Some top schools like Harvard have not accepted money from China to open language institutes. G. Cameron Hurst, director of Pennsylvania University's East Asian Studies program, doesn't want to be "in the business of the Chinese government telling us how" to teach Chinese.
Some professors fear that China will try to silence other viewpoints taught on campus. "It's very important to keep [CI and CEAS] separate," says Ms. Gerbert of the University of Kansas, to avoid any academic interference with, say, research on human rights in China.
Other instructors are more concerned about teaching quality. China's teaching materials do not address matters of second-language acquisition, says Christy Lao, director of San Francisco State University's CI. As for teachers from China, "they don't understand teaching and learning in the US." There are different cultures and pedagogies, she explains. American teachers in China would face the same problem.

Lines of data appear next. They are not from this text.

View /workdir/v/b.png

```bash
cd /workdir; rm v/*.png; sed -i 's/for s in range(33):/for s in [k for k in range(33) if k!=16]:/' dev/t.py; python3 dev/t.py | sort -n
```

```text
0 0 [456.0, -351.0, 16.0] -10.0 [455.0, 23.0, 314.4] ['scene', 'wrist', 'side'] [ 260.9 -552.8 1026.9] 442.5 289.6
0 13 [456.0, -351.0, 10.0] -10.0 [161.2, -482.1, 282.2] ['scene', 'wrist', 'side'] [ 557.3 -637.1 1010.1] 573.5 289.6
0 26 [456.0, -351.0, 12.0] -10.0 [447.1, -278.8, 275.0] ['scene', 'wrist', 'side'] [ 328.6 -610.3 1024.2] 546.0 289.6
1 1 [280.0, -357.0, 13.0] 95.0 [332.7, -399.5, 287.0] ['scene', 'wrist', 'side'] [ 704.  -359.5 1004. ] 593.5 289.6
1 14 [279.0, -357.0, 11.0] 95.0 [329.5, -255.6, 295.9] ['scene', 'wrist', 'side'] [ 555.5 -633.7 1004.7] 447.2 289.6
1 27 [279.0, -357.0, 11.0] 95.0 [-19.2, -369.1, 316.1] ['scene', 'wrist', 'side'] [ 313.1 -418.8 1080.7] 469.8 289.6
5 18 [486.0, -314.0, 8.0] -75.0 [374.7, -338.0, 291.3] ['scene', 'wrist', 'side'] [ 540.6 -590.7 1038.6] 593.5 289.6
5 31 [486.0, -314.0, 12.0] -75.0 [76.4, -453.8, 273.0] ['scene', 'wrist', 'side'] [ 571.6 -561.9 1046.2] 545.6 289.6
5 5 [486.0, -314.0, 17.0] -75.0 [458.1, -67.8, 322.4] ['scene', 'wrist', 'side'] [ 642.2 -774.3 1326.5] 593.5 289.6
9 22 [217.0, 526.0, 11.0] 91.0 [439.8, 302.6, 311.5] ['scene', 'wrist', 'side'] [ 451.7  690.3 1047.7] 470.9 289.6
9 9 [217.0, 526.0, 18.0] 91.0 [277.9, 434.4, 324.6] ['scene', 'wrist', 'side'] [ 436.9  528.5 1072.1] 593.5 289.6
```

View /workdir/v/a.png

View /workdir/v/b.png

There seems to be a "confusion of academic and non-academic goals," writes David Branner, a Chinese language professor at the University of Maryland, in an e-mail. Other government-backed culture-and-language centers, like the British Council, Alliance Française, and Goethe Institute, "are housed separately from universities. I would have expected the Confucius Institutes to be the same.... But most are not."
Part of the tension may stem from the fact that many institutes have appeared on campuses with little or no input from existing language programs.
But CI directors say the negative reaction is overblown. "Academic freedom is the most important thing," says Yong Zhao, an American who heads the CI at Michigan State University in East Lansing, Mich. The concern is "understandable," but the level of concern is "unbelievable," he says. Meanwhile, the institutes are providing a forum for US-China cooperation and may truly enhance relationships – one of Beijing's stated goals.
"China is much more open to talking about their projects than they would have been 20 years ago," says Joshua Kurlantzick, a visiting scholar at the Carnegie Endowment for International Peace who has written extensively on China. China's willingness to engage with critics is "a substantial change," he says.